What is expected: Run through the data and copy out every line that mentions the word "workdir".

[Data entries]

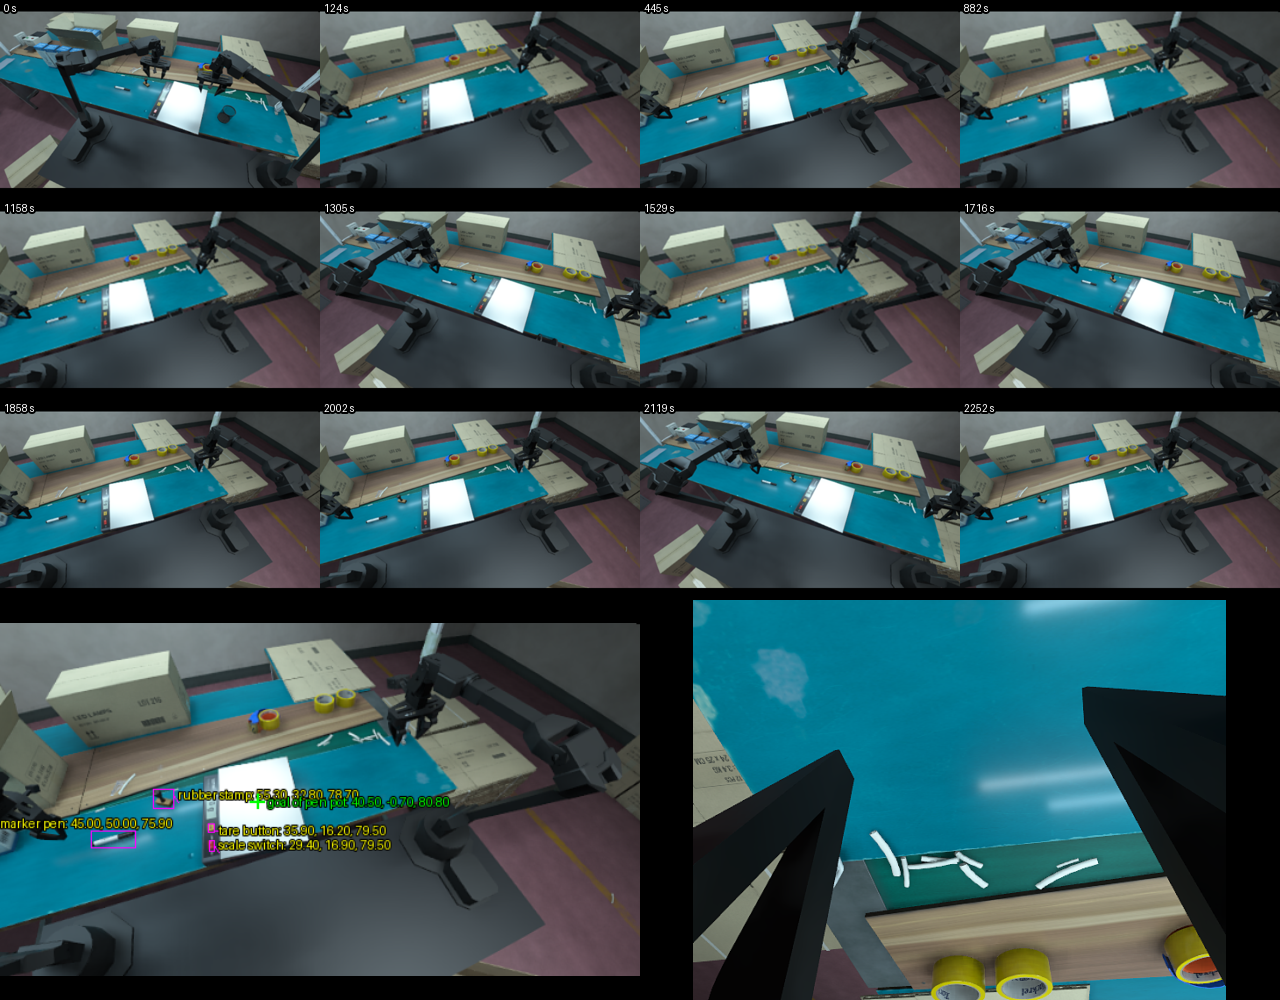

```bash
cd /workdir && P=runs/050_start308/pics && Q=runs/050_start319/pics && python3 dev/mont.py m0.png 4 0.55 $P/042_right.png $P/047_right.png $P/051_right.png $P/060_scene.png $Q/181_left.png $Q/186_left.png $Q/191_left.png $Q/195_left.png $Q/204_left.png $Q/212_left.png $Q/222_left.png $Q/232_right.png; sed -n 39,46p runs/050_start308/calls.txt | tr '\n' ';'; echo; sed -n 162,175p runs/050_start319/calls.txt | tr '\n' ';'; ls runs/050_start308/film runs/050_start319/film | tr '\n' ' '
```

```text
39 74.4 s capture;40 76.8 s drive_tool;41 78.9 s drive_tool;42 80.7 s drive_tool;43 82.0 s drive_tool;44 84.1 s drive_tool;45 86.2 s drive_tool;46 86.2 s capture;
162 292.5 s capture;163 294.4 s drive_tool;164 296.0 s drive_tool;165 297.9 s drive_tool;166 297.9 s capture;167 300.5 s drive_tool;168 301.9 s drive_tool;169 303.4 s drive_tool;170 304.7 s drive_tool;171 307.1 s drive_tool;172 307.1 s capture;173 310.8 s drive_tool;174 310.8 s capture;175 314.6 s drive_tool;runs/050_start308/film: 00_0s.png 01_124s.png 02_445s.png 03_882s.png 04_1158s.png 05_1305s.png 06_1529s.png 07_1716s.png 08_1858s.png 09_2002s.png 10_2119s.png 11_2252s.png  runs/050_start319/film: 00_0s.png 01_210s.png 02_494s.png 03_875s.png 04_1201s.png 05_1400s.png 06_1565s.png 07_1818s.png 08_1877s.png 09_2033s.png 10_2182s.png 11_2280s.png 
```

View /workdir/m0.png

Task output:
cd /workdir && P=runs/050_start308/pics && Q=runs/050_start319/pics && python3 dev/mont.py m0.png 4 0.55 $P/042_right.png $P/047_right.png $P/051_right.png $P/060_scene.png $Q/181_left.png $Q/186_left.png $Q/191_left.png $Q/195_left.png $Q/204_left.png $Q/212_left.png $Q/222_left.png $Q/232_right.png; sed -n 39,46p runs/050_start308/calls.txt | tr '\n' ';'; echo; sed -n 162,175p runs/050_start319/calls.txt | tr '\n' ';'; ls runs/050_start308/film runs/050_start319/film | tr '\n' ' '
View /workdir/m0.png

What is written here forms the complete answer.